Kayak Fishing for Salmon on the Columbia River

With much trepidation and apprehension, the 2019 fall salmon fishing season on this part of the Columbia River is under way. All year there had been dire predictions of low returning fish counts and that has proven to be the case so far. Steelhead fishing is history. The returning coho run is supposed to be better than last year, which was a salmon fishing disaster. Chinook salmon numbers are worse than last year. The daily fish limit is one; hatchery Chinook or Coho.

The peak of the salmon run here is about the first week in September. This peak is very predictable and varies little from year to year. Usually, we start salmon fishing on the Columbia River after Labor Day weekend. Summer is over and the fair weather visitors begin to head home. This year, knowing the salmon run would be poor and fishing season liable to be cancelled at any time, we hit the river a few days before the Labor Day weekend.

We fish at a spot that is mostly local fishermen. It’s not a “brand name” spot, which is fine with the locals. If you know what you are doing, it is a good spot for salmon and Steelhead fishing. The fishing techniques you need to use to be successful are a bit different than standard Columbia River salmon fishing, so fishermen not familiar with the spot may not do so well. Normally at this time of year, there are a fair amount of salmon fishing boats out fishing. This season, there have been hardly any. On a calm day on the Columbia River at any known salmon fishing spot, there will be boats, but not so far this season.

A relatively few salmon fishing boats on the Columbia River for the 2019 salmon fishing season

This fishing spot is not too popular with kayak fishermen because it is either a long, sometimes windy, paddle across the Columbia River, or a sketchy hike down a crumbling cliff with all your gear. In the dark. Hauling the kayak up the cliff after a long day of fishing is no picnic either. If you look at your fishing kayak as an “investment”, this is not the fishing spot for you.

A rocky kayak launch at the base of a steep cliff

If you are a regular reader of this kayak fishing blog, you know we like to be on the water well before the crack of dawn. This is especially true for salmon fishing, except that fishing for salmon may not start until one hour before sunrise. This time of year, it’s about 5:20AM, still dark. By 6:30AM, it’s already starting to get light. One hour before sunrise, the lines go in the river.

I fished three consecutive days. The first day, I hooked a nice fish, but it jumped a few times and ran under the kayak. In the dark. I got it next to the kayak and the hooks pulled out before I could get the landing net deployed and I lost it. I fished for another six hours and did not get another bite. The second day, just after I put my line in the water, I got a strike and landed this small coho salmon.
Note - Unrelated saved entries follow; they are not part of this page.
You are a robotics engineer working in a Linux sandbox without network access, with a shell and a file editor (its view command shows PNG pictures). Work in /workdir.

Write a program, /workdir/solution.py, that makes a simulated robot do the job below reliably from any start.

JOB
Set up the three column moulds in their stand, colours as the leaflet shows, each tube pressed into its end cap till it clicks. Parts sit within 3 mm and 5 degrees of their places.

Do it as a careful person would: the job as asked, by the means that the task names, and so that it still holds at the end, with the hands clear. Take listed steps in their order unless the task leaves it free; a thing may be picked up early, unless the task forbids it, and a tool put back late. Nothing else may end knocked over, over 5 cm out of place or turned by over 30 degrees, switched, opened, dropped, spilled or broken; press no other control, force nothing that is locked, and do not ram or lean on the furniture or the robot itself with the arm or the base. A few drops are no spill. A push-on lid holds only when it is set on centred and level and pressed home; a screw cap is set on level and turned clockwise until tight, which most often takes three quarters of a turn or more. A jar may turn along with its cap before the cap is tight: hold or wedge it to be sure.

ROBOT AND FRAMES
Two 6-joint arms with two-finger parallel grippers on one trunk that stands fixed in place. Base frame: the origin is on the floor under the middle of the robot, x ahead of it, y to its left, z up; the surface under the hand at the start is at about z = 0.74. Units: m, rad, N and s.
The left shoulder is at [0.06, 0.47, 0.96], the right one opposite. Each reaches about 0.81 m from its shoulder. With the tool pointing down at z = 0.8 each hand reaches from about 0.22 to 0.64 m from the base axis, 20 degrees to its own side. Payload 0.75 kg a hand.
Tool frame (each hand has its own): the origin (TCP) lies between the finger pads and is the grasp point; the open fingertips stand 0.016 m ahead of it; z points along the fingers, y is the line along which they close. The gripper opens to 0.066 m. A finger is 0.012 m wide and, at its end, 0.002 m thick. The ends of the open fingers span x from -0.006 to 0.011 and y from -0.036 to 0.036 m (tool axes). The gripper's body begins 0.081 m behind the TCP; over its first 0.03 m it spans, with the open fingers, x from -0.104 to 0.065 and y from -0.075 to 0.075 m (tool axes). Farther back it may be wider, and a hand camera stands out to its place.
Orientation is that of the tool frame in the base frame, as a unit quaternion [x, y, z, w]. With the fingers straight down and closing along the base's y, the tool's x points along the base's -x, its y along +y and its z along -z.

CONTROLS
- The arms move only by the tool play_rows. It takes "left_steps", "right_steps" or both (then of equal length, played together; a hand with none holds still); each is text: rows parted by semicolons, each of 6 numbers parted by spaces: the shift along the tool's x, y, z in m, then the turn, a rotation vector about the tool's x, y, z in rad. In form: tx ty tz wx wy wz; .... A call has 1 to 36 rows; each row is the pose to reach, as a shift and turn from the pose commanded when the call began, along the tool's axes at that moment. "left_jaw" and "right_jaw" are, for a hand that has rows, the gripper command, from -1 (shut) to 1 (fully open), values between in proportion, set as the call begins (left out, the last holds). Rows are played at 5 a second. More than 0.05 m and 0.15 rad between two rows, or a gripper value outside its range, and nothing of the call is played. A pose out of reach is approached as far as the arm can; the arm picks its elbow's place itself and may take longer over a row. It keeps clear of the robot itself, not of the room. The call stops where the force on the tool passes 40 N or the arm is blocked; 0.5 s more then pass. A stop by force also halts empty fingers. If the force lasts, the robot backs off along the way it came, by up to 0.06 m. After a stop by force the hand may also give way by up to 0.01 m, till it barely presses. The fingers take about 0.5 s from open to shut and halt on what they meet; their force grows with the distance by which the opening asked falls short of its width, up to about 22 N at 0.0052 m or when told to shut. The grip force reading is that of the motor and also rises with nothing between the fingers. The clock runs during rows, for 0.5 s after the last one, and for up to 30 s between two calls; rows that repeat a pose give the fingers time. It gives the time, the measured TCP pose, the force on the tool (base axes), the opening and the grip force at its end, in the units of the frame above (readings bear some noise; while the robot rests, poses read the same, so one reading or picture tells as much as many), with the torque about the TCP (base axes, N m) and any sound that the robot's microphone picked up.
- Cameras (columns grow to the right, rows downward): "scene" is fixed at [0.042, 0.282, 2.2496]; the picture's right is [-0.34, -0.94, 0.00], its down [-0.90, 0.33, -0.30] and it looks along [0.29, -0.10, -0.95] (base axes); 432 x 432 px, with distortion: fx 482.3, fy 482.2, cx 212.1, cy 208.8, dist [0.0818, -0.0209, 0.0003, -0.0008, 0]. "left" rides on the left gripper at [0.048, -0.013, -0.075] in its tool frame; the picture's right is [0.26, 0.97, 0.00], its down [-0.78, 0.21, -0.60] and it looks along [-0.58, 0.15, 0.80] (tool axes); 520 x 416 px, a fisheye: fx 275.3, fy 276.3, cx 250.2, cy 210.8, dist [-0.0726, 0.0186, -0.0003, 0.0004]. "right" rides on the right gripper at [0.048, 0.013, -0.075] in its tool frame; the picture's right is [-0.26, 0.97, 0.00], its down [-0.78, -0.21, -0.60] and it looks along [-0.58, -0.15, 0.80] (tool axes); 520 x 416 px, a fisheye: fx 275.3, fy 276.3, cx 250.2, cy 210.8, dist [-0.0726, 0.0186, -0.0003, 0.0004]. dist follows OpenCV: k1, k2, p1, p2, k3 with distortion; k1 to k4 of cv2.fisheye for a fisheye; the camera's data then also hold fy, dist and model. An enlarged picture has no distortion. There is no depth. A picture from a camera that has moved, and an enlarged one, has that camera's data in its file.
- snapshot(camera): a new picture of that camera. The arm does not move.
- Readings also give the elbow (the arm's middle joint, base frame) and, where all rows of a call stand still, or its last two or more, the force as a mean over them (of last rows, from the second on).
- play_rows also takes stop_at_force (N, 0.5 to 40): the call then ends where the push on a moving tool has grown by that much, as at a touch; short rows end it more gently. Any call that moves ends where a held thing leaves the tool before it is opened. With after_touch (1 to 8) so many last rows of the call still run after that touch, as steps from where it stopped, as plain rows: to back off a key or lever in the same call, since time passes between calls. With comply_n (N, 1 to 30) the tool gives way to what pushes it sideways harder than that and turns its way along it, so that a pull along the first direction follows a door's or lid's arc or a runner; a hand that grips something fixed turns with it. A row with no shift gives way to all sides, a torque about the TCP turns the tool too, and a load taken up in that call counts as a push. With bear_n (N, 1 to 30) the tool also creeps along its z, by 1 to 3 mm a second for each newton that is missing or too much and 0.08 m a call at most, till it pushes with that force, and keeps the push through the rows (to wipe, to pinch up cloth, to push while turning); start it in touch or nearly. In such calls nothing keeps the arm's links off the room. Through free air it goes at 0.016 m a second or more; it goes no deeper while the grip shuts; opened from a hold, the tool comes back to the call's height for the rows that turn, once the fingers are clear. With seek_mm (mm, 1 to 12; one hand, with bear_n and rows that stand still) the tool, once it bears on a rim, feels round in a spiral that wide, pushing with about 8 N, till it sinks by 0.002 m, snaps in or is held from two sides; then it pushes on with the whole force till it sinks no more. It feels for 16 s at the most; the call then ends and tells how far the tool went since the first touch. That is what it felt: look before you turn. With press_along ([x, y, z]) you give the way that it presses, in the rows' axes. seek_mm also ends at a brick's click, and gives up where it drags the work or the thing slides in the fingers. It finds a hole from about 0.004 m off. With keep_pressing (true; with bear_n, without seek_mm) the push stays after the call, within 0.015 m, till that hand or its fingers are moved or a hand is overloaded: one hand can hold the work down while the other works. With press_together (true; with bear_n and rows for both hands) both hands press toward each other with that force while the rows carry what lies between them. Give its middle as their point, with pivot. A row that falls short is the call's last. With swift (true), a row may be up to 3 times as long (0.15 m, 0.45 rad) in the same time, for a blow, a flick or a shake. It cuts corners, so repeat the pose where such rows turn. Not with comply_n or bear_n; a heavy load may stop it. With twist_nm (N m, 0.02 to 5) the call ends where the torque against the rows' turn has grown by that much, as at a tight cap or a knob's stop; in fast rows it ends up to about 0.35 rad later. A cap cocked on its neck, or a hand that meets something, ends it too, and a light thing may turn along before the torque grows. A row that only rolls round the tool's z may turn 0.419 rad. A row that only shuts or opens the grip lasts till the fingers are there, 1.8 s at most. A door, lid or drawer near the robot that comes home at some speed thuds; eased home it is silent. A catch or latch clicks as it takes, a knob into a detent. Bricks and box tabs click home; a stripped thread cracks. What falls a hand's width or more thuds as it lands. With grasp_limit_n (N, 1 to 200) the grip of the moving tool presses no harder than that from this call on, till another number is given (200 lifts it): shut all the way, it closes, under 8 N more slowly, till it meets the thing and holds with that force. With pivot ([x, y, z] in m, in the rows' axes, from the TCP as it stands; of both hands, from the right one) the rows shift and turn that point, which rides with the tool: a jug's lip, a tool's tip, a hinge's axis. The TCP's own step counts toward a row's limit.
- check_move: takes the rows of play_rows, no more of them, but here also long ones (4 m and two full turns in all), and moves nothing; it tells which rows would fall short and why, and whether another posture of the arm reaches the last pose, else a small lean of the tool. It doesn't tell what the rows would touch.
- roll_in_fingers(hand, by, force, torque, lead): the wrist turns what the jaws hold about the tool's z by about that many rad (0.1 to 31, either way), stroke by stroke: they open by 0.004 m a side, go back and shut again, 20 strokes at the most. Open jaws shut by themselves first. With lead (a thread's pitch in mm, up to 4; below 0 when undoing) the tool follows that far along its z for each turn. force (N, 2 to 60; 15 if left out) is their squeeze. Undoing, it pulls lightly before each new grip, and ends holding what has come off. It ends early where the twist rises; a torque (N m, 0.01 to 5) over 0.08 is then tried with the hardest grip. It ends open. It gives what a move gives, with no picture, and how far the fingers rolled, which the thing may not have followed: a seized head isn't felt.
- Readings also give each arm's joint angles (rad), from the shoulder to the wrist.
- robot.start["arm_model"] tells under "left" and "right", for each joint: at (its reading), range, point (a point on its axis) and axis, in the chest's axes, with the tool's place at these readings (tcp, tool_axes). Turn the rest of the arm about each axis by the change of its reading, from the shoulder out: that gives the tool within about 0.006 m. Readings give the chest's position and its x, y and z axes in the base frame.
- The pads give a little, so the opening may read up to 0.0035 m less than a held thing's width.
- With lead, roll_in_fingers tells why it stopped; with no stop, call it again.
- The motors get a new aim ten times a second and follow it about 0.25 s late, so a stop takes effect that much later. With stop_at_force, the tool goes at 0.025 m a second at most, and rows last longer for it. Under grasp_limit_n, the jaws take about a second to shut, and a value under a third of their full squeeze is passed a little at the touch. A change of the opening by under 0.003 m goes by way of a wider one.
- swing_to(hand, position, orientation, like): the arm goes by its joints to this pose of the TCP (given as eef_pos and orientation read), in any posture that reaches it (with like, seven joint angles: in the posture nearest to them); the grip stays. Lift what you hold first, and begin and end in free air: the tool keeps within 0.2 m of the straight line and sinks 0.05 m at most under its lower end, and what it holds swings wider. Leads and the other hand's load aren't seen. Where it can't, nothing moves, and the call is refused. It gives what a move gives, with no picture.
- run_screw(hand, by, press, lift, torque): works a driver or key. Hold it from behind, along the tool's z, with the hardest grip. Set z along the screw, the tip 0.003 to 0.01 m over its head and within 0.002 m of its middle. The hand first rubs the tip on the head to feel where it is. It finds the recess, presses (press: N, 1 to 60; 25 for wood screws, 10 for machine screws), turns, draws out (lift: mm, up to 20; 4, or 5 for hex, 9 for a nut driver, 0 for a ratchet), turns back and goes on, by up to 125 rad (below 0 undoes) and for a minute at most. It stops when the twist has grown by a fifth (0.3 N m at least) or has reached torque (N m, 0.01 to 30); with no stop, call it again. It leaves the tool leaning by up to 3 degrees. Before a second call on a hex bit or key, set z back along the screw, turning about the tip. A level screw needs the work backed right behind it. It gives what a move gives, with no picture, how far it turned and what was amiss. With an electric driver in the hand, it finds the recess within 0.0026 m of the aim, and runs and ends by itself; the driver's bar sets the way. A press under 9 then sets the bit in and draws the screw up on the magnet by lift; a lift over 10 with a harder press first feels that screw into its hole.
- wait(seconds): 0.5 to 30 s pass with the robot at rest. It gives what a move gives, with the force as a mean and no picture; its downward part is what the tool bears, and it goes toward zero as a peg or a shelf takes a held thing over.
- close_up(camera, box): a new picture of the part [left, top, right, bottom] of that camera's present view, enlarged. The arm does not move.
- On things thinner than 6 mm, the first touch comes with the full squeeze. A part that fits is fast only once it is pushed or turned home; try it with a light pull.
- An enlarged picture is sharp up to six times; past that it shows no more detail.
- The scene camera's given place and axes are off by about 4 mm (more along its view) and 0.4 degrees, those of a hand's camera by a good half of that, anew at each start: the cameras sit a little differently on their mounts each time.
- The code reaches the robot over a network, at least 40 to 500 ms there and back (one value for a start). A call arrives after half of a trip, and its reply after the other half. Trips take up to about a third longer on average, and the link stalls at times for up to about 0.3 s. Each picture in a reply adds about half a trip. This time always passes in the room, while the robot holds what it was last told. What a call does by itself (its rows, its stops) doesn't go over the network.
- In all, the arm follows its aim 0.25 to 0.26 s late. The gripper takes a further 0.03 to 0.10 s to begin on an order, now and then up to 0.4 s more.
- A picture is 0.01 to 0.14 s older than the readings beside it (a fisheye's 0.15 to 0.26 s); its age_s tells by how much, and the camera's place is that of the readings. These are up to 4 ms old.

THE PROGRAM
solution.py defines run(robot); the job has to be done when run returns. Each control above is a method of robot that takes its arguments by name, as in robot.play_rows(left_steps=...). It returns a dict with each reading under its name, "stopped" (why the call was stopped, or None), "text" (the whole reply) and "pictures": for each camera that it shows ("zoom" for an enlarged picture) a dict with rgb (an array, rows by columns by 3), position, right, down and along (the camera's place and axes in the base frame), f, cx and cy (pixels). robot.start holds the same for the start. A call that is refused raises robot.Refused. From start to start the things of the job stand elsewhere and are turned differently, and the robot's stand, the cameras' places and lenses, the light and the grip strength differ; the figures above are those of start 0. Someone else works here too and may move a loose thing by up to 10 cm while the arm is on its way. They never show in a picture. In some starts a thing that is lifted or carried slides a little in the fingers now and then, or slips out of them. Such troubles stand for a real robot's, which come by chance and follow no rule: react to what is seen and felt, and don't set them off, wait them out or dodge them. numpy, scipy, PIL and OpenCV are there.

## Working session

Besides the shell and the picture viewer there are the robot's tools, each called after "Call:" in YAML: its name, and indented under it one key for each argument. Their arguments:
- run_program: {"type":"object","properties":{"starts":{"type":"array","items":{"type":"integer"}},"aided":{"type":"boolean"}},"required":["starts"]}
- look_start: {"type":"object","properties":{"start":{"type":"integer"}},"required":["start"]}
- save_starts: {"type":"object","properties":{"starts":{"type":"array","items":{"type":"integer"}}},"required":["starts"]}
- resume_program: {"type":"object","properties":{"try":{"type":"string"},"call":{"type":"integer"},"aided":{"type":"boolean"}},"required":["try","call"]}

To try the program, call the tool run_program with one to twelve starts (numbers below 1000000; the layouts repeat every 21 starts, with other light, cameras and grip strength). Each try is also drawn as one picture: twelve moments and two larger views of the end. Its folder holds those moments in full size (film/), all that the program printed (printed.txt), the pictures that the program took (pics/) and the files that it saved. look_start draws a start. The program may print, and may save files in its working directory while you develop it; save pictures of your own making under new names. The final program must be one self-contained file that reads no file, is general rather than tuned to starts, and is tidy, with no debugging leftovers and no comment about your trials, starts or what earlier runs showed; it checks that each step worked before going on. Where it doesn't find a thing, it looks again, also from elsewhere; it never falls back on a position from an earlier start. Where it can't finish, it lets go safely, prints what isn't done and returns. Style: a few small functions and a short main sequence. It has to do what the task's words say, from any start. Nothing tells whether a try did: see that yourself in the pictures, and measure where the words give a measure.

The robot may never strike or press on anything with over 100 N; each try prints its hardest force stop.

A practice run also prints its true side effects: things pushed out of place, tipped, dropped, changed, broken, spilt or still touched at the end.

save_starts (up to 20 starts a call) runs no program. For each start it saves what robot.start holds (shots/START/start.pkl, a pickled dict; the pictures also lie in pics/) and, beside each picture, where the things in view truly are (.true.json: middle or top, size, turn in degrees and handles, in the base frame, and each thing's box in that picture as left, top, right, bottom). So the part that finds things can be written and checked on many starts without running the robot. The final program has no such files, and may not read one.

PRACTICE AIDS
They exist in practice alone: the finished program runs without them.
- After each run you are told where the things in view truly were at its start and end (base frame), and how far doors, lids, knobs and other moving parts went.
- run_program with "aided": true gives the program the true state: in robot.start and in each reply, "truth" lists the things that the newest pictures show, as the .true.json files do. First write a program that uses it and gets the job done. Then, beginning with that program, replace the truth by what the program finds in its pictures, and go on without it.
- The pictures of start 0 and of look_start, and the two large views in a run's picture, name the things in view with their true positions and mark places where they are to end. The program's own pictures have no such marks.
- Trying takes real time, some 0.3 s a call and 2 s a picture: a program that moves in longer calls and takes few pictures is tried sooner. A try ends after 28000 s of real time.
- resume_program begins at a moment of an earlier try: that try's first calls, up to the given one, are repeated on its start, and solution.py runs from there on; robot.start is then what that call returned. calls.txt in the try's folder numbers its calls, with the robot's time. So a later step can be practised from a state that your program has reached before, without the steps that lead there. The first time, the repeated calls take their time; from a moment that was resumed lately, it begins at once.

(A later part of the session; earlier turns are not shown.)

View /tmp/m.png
It was a native fish, easily unhooked from the barbless hooks and released unharmed.

Small native coho salmon caught and released unharmed by watermanatwork.com kayak fisherman Ron Barbish

At least I caught one; the 2019 Salmon Fishing season would not be a skunk! That’s the way salmon fishing, and a lot of other big game fishing is like; you don’t catch anything until you do. Sometimes you get them and sometimes you do not.

Back to fishing in the pre-dawn darkness when I had another solid strike and hookup. I could tell this fish was bigger than the coho salmon I had just caught and released. When there is no light, the Columbia River is like a black hole. I was fighting the fish mostly by feel. The only time I could see anything was if the fish jumped or splashed on the surface. After a nice battle in the dark, the fish was next to the kayak. Getting a landing net under a struggling salmon is tough enough, try doing it in pitch blackness!

Pre dawn salmon fishing on the Columbia River with watermanatwork.com

Got the fish in the net and had a look; it was a hatchery Chinook salmon, probably a male. The first keeper of the 2019 salmon fishing season. After nothing the day before, I had caught two salmon, one released, essentially limiting out before 6:00AM this morning. That’s salmon fishing for you.

First Chinook salmon of the 2019 fall salmon run caught by watermanatwork.com kayak fisherman Ron Barbish

Encouraged by the previous day’s success, I was eager to go the final day of our salmon fishing mission. I fished from about 5:20AM until noon without a single bite. Not only did I not have any luck, with about twenty boats fishing for salmon, I did not see a single fish caught. Even when the fishing is bad, as it very well can be, it’s unusual to not see any fish caught.

That is not the direction salmon fishermen are hoping for. Perhaps it has just been a bad few days or a slow start to the salmon run, but after the last few years of rapidly declining returning salmon numbers, it’s difficult to be optimistic about the Columbia River salmon fishery. It seems almost a sure thing that the salmon fishing season on the Columbia River will be closed sooner rather than later. We will try to fish every day, weather permitting, because who knows how much longer there is going to be any salmon fishing at all?